Bridge teams now face a combined kinetic, navigational, sanctions and routing-risk environment.


1. Hormuz Primary Signal: CMA CGM San Antonio Hit During Transit

• CMA CGM San Antonio was attacked while transiting the Strait of Hormuz, injuring crew members and damaging the vessel.  

• The IMO said eight crew members were wounded, and Reuters reported they were Filipino seafarers evacuated for medical treatment.  

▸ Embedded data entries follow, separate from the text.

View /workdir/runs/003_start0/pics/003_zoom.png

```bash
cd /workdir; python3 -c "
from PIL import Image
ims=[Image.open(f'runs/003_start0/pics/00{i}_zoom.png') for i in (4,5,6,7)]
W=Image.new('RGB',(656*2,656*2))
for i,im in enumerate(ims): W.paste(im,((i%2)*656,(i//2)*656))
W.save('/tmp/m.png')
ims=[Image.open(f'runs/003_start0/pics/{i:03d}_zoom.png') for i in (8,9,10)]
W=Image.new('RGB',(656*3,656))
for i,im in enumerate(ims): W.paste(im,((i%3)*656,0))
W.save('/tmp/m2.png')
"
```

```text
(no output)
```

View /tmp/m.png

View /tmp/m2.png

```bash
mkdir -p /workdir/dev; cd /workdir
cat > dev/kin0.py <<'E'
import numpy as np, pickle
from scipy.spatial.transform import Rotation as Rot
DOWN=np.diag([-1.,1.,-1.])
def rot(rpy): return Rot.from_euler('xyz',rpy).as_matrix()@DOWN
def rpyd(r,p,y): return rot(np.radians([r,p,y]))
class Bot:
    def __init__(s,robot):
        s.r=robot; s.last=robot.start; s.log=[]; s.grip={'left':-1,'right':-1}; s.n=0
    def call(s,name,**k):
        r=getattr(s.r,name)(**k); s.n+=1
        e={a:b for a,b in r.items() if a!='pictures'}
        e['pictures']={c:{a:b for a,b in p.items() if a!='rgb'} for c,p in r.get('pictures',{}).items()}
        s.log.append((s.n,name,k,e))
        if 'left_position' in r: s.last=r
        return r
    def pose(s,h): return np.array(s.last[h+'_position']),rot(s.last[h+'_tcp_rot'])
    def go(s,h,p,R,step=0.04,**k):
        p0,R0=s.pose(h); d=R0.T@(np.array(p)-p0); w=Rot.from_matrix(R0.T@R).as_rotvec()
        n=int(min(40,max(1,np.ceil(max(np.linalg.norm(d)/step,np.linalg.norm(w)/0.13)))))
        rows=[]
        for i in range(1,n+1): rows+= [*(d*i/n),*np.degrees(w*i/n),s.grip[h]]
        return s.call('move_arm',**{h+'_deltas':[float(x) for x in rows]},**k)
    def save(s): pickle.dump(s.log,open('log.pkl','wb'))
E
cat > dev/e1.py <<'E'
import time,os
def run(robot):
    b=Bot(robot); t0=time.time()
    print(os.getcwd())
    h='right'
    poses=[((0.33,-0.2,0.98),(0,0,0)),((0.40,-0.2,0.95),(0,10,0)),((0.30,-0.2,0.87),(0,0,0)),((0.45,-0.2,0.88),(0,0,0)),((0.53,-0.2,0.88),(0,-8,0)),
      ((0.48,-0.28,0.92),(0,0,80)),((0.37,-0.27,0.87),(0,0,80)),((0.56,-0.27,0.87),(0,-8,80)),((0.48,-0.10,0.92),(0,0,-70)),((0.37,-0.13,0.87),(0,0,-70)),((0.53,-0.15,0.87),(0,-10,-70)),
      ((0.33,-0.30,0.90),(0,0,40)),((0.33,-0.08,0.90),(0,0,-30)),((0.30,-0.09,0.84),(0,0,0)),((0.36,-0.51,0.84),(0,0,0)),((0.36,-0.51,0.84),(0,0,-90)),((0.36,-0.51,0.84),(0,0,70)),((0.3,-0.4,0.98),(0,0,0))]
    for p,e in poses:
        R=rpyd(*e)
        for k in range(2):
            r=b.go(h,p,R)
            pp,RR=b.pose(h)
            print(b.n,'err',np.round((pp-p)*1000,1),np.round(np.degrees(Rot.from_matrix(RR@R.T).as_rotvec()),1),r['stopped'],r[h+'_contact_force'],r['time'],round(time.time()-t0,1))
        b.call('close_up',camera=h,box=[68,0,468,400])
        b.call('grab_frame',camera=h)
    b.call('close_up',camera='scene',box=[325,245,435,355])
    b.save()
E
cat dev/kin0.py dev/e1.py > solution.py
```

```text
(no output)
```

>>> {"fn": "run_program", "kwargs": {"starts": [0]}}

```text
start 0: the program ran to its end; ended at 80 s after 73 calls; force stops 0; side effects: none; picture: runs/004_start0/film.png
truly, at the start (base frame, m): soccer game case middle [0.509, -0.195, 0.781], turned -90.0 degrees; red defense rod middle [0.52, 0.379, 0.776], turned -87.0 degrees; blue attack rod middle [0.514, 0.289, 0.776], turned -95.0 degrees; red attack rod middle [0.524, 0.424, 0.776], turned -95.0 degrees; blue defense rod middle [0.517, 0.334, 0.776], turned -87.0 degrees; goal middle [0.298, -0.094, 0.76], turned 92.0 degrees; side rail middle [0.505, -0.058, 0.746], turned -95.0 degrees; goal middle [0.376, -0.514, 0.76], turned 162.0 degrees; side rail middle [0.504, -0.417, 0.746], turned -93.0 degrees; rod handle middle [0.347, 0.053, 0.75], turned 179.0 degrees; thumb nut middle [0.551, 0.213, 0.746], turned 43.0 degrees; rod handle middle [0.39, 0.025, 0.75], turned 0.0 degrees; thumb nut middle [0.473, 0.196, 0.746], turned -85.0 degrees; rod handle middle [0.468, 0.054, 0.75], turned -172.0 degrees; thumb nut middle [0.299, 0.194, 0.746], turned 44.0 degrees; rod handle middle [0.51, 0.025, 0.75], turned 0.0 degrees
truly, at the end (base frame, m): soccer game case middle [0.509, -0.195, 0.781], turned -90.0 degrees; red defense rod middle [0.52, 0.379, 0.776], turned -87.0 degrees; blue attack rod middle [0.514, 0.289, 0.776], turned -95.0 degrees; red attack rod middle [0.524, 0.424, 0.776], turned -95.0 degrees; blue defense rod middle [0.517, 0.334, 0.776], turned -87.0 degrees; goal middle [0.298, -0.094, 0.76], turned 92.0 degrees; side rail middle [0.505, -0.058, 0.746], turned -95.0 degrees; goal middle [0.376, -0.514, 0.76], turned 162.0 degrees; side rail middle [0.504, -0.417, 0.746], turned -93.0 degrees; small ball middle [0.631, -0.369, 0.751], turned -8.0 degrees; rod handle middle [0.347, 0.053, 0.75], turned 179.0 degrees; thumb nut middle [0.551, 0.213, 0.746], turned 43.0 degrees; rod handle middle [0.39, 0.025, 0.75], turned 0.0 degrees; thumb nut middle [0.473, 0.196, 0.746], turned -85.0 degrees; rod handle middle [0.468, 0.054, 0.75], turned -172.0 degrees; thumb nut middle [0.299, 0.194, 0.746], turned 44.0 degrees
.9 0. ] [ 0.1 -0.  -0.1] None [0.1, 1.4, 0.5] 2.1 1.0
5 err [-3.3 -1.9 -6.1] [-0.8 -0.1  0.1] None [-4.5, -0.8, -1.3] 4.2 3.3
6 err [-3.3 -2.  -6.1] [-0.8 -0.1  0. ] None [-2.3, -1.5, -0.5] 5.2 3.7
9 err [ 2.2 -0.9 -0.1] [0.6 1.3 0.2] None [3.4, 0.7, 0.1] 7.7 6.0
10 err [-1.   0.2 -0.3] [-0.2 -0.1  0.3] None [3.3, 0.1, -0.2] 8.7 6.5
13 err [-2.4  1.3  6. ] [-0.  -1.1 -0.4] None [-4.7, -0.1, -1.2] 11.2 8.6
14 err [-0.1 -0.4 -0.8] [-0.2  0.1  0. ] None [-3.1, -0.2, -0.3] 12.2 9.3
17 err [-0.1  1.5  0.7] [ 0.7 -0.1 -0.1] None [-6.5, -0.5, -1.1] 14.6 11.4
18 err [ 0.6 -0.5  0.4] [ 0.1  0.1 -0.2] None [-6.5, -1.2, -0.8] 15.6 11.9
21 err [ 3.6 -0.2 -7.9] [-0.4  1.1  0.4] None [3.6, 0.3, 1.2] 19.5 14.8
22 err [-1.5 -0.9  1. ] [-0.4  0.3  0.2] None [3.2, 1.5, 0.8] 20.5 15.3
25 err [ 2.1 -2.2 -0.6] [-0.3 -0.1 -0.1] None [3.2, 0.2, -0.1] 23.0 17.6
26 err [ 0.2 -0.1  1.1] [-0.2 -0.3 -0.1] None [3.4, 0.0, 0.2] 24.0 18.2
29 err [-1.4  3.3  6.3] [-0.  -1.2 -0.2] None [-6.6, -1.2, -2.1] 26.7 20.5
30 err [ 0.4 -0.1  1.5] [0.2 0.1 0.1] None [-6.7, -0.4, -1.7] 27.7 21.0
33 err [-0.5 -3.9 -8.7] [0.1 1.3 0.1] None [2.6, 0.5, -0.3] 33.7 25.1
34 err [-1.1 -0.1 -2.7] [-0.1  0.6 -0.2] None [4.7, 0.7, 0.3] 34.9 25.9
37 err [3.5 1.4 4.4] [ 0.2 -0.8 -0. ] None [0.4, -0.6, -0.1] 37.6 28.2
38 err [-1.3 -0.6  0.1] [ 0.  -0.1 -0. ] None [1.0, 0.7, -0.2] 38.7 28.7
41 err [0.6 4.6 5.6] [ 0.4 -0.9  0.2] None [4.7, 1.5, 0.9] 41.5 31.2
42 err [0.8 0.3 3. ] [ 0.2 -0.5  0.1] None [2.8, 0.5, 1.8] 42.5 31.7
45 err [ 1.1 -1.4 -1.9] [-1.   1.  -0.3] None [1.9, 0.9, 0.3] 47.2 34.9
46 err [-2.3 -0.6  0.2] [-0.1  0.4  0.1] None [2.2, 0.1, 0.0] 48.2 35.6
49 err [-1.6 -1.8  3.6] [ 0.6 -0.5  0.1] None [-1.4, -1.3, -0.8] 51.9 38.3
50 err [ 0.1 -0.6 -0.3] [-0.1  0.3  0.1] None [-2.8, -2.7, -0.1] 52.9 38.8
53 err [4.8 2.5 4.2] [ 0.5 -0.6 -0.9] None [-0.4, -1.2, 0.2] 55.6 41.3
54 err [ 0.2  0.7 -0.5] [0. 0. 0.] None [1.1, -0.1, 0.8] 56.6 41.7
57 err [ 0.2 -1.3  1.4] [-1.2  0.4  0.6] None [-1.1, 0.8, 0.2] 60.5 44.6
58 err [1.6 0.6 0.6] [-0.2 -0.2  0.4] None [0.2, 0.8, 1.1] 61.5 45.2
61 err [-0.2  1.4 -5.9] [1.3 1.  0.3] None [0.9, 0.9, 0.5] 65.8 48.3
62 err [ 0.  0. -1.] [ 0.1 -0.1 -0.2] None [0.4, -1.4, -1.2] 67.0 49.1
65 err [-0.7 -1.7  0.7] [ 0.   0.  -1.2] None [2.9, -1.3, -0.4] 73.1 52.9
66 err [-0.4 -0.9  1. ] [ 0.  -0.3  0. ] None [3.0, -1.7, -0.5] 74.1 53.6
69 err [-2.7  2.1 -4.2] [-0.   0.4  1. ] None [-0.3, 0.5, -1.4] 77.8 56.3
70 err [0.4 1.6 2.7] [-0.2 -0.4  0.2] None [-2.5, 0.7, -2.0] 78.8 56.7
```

• The attack was reported as the 32nd vessel incident since the start of the U.S.-Iran conflict, with Reuters noting disruption to traffic linked to 20% of global oil trade.  

• A maritime security source cited by Reuters said the vessel was struck by an Iranian projectile during a night transit near Oman.  


2. Escort Pause and Gulf Exit Constraint

• Washington launched Project Freedom on May 4 to help escort commercial ships through Hormuz, allowing two U.S.-flagged vessels to exit the Gulf before the operation was paused.  

• Reuters reported the pause was linked to talks aimed at a broader arrangement with Iran, leaving uncoordinated transits exposed to elevated risk.  

• CMA CGM Saigon exited the Gulf and was tracking south of Muscat toward Colombo, becoming the second CMA CGM vessel to leave from an initial group of 14 stranded vessels.  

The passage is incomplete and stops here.